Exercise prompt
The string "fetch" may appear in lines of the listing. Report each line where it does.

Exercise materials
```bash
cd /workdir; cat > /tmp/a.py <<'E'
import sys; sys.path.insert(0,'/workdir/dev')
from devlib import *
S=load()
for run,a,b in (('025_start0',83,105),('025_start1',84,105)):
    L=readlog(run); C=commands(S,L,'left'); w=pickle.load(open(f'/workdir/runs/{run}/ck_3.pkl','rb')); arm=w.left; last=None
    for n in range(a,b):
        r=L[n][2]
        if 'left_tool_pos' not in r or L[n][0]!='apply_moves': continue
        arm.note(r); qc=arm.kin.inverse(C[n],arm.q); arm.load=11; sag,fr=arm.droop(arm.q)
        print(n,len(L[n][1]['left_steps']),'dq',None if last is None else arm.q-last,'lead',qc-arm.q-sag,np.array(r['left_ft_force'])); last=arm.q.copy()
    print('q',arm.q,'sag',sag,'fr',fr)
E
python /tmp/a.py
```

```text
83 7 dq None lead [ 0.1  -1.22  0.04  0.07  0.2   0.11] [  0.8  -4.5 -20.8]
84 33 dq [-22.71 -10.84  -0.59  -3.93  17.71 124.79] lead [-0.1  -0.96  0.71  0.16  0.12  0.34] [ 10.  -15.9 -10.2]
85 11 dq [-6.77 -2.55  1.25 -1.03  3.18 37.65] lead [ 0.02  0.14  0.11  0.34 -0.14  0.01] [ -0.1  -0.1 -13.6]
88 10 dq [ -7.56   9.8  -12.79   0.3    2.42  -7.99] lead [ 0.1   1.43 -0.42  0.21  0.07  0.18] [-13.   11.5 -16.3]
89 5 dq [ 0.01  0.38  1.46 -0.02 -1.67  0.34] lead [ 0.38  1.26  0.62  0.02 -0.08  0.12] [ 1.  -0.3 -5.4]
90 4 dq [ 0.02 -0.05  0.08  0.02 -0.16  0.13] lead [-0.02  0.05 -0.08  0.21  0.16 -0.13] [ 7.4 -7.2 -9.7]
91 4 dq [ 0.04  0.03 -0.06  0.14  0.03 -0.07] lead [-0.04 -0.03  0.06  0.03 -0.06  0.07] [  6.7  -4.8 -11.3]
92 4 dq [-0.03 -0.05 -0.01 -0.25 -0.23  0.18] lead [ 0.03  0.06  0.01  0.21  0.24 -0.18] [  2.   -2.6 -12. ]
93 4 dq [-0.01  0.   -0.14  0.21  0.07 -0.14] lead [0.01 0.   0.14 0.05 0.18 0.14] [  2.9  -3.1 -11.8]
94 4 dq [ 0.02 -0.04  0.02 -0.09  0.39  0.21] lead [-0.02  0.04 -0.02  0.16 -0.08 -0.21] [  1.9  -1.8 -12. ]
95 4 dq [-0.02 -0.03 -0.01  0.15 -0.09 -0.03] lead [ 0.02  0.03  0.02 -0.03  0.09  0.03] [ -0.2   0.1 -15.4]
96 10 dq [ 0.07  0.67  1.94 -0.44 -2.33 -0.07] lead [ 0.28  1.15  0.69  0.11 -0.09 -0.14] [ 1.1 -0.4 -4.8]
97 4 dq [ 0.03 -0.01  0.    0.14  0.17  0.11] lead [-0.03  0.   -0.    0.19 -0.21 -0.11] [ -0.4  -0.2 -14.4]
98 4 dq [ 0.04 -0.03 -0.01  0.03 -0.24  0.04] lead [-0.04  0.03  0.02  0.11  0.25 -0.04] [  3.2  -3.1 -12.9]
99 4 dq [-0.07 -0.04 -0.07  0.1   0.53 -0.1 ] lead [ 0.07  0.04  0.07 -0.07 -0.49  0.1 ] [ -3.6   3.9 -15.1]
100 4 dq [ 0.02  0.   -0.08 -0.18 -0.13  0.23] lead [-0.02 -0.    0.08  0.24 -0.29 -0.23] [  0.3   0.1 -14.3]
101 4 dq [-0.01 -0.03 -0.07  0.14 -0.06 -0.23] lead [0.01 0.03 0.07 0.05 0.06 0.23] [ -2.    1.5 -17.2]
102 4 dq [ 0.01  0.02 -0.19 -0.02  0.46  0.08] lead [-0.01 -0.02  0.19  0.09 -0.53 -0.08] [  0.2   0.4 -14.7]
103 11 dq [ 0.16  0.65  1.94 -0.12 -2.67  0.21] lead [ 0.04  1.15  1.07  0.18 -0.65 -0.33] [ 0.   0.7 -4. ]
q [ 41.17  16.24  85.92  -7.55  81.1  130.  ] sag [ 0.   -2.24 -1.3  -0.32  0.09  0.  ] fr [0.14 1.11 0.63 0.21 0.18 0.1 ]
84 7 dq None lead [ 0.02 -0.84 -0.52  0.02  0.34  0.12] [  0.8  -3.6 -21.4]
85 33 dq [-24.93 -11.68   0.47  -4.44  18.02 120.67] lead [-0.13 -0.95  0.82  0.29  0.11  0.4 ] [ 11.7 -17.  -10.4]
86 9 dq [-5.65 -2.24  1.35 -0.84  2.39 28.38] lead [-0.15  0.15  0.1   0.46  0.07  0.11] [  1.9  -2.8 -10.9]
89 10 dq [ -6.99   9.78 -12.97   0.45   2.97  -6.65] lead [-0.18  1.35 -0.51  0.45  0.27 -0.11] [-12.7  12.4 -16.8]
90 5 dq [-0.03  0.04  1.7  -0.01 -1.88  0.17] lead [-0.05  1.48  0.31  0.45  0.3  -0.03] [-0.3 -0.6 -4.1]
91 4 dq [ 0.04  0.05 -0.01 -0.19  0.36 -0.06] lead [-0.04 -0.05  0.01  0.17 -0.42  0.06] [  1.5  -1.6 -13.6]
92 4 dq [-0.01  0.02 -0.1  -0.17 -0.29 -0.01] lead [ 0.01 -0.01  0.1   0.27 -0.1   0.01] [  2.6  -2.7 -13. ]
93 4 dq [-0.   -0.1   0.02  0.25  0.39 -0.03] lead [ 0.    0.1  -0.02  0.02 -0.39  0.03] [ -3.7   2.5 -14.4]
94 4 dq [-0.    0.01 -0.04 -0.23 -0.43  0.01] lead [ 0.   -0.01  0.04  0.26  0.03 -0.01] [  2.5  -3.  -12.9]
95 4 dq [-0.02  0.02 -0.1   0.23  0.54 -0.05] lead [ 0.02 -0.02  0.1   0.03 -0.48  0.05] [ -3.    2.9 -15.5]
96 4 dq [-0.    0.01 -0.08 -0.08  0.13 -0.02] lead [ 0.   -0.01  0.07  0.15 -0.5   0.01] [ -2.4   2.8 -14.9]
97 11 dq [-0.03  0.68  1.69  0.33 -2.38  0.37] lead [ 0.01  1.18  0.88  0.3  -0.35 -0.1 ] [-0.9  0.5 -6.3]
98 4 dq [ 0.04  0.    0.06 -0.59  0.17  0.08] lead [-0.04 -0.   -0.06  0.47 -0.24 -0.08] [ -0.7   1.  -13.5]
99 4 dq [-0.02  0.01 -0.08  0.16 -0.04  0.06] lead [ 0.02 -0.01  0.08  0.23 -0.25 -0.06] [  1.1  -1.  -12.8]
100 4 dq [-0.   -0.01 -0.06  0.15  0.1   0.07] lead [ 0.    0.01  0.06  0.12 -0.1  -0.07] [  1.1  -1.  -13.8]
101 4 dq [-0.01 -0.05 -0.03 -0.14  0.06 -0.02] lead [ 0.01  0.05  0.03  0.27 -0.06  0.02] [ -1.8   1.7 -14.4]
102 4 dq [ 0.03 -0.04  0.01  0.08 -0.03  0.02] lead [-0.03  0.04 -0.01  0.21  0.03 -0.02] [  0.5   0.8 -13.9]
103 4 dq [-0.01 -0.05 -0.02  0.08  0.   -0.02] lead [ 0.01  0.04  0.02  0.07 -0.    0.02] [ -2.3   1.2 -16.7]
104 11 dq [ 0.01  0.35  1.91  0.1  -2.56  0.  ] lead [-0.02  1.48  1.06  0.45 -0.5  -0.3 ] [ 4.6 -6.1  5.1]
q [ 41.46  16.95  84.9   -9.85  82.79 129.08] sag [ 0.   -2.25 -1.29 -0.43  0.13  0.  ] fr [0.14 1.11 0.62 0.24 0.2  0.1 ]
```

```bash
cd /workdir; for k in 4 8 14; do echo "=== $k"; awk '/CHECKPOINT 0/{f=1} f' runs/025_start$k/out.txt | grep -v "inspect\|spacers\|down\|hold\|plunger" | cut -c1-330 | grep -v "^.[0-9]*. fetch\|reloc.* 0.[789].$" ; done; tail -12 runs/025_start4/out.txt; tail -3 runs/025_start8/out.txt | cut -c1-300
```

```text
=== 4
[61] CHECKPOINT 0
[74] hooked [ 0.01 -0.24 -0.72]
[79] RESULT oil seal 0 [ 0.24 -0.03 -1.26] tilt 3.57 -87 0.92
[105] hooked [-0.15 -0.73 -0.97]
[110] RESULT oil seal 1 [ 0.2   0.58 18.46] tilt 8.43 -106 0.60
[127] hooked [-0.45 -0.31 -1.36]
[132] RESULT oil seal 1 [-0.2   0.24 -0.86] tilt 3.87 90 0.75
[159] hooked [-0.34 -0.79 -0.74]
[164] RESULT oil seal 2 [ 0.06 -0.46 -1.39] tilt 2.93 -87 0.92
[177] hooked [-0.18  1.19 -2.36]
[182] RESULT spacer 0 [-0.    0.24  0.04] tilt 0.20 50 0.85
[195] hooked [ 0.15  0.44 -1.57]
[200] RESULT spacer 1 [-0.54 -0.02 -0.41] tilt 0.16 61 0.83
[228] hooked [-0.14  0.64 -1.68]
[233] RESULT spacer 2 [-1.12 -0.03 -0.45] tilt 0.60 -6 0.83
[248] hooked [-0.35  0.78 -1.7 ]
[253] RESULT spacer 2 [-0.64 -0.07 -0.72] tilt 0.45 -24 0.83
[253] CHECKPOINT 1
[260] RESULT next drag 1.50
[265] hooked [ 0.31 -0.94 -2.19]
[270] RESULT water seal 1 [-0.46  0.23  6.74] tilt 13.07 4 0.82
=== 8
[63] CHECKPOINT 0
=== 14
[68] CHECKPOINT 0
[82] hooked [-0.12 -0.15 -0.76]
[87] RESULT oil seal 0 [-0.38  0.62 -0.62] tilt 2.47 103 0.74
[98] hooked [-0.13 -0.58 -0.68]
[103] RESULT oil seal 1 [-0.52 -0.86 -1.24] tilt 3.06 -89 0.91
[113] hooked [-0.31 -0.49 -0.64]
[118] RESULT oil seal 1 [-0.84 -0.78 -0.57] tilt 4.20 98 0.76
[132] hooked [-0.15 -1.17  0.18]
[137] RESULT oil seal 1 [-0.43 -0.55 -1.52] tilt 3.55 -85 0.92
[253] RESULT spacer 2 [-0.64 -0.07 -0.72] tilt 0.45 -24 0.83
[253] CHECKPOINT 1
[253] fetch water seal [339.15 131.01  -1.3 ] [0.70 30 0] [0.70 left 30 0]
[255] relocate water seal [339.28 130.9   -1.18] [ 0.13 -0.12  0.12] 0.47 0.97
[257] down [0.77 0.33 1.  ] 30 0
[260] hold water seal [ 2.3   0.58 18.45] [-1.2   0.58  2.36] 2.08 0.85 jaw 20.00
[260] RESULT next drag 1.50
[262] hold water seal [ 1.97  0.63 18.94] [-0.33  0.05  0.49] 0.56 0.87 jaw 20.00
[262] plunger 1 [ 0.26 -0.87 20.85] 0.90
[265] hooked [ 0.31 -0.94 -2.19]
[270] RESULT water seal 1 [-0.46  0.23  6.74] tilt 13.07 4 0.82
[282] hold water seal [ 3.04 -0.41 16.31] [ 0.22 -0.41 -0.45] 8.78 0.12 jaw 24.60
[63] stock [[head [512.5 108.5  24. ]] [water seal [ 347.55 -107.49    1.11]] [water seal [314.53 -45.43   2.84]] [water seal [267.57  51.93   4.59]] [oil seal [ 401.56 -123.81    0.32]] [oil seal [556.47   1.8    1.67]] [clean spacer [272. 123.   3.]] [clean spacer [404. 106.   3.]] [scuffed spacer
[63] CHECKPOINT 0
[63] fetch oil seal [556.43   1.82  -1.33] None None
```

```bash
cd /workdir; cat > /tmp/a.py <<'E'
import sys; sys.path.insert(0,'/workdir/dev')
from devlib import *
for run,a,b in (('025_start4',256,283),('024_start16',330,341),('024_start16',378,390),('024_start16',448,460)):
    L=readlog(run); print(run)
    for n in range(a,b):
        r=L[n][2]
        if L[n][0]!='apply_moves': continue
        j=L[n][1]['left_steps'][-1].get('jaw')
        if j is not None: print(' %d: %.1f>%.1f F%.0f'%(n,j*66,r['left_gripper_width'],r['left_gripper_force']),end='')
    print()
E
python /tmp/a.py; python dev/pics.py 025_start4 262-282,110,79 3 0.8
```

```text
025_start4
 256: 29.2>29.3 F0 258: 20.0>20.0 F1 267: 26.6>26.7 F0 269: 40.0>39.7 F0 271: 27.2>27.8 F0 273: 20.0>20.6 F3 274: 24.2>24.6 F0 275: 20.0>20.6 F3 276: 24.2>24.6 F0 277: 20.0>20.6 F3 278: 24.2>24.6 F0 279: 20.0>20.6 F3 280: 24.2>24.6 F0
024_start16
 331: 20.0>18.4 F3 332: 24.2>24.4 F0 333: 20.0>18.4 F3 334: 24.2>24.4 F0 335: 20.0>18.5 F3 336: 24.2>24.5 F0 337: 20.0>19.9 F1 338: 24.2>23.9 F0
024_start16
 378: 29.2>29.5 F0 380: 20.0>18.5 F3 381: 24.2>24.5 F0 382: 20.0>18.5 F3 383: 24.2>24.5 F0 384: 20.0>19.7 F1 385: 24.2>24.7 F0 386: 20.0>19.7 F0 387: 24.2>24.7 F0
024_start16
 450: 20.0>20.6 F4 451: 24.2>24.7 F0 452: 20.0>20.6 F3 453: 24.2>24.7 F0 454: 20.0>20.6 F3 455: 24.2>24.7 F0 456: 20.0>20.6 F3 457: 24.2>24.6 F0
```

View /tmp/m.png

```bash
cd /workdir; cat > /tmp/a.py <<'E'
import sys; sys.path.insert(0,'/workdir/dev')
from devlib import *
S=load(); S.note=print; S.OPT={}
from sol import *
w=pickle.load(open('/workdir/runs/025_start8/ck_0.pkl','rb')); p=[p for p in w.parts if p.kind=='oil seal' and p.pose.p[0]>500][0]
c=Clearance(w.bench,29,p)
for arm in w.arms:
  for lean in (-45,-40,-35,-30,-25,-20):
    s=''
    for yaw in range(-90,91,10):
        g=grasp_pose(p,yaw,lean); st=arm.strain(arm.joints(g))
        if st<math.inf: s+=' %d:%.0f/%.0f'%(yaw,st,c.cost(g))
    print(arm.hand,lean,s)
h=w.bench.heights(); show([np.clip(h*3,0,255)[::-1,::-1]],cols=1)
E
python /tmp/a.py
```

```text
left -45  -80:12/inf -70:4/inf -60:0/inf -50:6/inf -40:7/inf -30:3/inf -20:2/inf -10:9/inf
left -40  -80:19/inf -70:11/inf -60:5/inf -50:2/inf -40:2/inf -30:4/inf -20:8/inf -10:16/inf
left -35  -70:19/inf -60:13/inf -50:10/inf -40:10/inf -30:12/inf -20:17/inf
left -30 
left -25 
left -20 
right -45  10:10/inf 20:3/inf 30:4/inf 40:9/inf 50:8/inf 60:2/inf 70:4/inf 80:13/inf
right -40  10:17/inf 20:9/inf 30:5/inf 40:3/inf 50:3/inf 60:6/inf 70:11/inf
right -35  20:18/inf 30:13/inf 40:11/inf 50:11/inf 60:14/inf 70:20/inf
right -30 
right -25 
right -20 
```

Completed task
cd /workdir; for k in 4 8 14; do echo "=== $k"; awk '/CHECKPOINT 0/{f=1} f' runs/025_start$k/out.txt | grep -v "inspect\|spacers\|down\|hold\|plunger" | cut -c1-330 | grep -v "^.[0-9]*. fetch\|reloc.* 0.[789].$" ; done; tail -12 runs/025_start4/out.txt; tail -3 runs/025_start8/out.txt | cut -c1-300
[253] fetch water seal [339.15 131.01  -1.3 ] [0.70 30 0] [0.70 left 30 0]
[63] fetch oil seal [556.43   1.82  -1.33] None None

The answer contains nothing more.